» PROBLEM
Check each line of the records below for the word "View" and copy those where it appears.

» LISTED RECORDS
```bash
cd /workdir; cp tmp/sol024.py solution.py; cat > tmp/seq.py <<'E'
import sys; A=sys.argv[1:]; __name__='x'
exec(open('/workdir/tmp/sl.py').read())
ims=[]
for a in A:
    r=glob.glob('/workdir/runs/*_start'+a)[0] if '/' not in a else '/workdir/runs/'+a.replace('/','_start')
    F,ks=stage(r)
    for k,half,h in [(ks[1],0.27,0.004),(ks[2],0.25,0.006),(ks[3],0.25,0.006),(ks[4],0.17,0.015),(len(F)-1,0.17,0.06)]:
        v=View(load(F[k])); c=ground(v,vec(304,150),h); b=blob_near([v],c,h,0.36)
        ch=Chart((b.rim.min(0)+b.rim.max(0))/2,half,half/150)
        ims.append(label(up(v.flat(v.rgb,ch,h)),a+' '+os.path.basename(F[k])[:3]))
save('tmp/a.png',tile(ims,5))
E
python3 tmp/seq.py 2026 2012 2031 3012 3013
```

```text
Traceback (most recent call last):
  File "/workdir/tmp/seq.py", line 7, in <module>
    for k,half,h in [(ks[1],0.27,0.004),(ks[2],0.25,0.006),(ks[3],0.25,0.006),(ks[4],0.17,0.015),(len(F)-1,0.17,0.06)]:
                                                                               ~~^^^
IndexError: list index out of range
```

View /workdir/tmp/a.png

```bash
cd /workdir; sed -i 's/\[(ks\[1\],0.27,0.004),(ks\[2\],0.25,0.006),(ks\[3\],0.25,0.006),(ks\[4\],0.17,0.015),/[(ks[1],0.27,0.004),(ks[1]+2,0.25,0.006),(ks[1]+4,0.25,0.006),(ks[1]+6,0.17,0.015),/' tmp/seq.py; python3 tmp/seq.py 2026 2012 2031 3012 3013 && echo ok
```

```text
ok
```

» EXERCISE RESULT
        v=View(load(F[k])); c=ground(v,vec(304,150),h); b=blob_near([v],c,h,0.36)
View /workdir/tmp/a.png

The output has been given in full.